The blank-check acquisition companies Launch One Acquisition and SIM Acquisition went public this week, a signal that the healthcare SPAC trend might not be totally dead.
On Friday, Launch One began trading on the Nasdaq $LPAAU in a $200 million IPO, which will help it bankroll a combination with a healthcare or life sciences company. The special purpose acquisition company’s chair, Ryan Gilbert, has been involved with multiple other SPACs, bringing CERo Therapeutics, eFFECTOR Therapeutics and Psyence Biomedical onto the public markets. Last month, eFFECTOR said it would wind down operations a few months after its cancer drug failed a Phase 2 trial.

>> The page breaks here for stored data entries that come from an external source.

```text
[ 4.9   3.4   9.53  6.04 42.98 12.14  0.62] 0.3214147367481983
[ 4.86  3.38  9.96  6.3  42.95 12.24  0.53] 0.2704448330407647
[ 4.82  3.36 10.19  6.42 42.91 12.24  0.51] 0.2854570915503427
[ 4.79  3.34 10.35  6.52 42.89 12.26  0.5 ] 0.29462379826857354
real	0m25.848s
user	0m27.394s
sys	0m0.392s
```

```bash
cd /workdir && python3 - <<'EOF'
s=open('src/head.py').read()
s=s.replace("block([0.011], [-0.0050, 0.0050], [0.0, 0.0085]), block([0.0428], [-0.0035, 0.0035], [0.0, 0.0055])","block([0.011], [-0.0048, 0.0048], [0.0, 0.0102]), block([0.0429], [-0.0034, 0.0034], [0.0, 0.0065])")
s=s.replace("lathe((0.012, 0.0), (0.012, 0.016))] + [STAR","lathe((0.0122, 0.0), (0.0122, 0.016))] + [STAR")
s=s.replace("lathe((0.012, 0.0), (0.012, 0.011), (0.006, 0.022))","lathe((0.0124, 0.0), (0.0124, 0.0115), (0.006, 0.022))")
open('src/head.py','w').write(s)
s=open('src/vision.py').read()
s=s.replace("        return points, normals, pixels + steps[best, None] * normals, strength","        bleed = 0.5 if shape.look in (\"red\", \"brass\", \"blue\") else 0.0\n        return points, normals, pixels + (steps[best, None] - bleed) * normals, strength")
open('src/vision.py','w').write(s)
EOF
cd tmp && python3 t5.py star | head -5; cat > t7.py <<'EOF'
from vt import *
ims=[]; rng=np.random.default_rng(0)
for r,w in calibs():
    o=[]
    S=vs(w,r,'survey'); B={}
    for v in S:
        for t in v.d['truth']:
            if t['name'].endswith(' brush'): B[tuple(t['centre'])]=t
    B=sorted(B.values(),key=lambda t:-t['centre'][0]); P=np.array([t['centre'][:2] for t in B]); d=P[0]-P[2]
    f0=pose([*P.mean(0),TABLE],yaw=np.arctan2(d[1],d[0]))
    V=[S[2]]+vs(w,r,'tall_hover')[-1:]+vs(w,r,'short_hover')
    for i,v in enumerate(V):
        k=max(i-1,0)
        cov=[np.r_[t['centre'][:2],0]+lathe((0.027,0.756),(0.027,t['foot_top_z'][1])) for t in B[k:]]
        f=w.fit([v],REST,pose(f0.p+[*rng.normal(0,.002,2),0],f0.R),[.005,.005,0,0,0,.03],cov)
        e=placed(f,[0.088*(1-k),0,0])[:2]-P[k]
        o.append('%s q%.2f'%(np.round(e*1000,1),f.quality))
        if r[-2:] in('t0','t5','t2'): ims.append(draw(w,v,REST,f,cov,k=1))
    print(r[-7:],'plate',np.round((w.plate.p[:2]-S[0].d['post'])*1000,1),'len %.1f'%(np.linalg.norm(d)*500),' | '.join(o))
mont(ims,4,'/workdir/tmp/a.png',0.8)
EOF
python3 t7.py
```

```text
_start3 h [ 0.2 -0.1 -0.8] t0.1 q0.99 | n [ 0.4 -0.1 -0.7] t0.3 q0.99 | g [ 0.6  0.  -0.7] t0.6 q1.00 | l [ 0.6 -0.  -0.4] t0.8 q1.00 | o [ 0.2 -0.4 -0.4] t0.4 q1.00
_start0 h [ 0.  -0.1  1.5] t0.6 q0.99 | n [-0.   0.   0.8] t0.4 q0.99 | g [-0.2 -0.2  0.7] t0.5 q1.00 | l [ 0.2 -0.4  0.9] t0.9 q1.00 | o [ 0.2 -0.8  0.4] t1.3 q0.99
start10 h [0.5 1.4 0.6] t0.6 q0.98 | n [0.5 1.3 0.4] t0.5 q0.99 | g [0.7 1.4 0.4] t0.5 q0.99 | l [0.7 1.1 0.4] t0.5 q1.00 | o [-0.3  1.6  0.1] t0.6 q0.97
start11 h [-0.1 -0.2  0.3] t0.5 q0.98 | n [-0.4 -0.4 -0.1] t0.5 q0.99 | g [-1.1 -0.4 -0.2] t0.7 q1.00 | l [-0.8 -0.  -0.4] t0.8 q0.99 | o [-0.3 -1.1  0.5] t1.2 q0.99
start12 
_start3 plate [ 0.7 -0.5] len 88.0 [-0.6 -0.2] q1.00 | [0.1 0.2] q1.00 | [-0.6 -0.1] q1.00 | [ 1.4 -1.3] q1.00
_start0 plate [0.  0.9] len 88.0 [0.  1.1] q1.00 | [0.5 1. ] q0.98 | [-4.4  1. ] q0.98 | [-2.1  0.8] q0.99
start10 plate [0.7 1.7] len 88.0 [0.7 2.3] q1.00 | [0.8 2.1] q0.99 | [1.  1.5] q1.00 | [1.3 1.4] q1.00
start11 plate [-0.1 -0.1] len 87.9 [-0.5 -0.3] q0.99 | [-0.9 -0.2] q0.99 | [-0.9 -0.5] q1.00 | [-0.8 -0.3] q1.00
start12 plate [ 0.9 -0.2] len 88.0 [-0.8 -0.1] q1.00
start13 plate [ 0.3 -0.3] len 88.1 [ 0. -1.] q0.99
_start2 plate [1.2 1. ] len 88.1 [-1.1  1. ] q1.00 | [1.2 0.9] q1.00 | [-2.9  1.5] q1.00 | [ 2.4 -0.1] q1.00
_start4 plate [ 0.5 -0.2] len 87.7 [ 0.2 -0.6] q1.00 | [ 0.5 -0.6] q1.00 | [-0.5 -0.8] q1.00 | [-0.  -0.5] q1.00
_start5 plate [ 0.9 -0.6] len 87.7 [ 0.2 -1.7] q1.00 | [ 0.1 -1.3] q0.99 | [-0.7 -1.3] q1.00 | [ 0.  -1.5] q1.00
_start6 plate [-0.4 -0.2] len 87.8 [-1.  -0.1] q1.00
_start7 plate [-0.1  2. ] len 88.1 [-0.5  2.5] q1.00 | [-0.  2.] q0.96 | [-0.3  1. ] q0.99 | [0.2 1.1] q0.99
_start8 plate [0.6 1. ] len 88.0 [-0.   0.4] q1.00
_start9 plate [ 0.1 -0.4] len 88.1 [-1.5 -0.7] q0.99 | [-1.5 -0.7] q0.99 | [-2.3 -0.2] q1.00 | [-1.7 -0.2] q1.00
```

Earlier in the week, SIM Acquisition landed on the Nasdaq $SIMAU in a $230 million IPO to start a hunting expedition for a healthcare company to buy. It’s led by Erich Spangenberg, who was recently founder and CEO of IPwe, an IP financial technology company that is in the process of Chapter 7 bankruptcy. He’s also a former partner of the Coalition For Affordable Drugs.
Another healthcare SPAC is in the IPO queue. Voyager Acquisition filed last month for a $261 million listing. Meanwhile, Bihua Chen’s Helix Acquisition Corp. II is seeking a biotech to take public after her prior success with MoonLake Immunotherapeutics. The company closed its $184 million IPO the day before Valentine’s Day.
In their first-half report earlier this week, Oppenheimer bankers wrote that SPACs are the “least attractive path to public listing.” Biopharma SPACs peaked at 21 in 2021, but fell to 15 the following year and were down to nine in 2023, according to the report.
The “market has cratered due to the underperformance of pandemic-era de-SPACs,” the Oppenheimer bankers said in their report, referring to companies that have merged via a SPAC.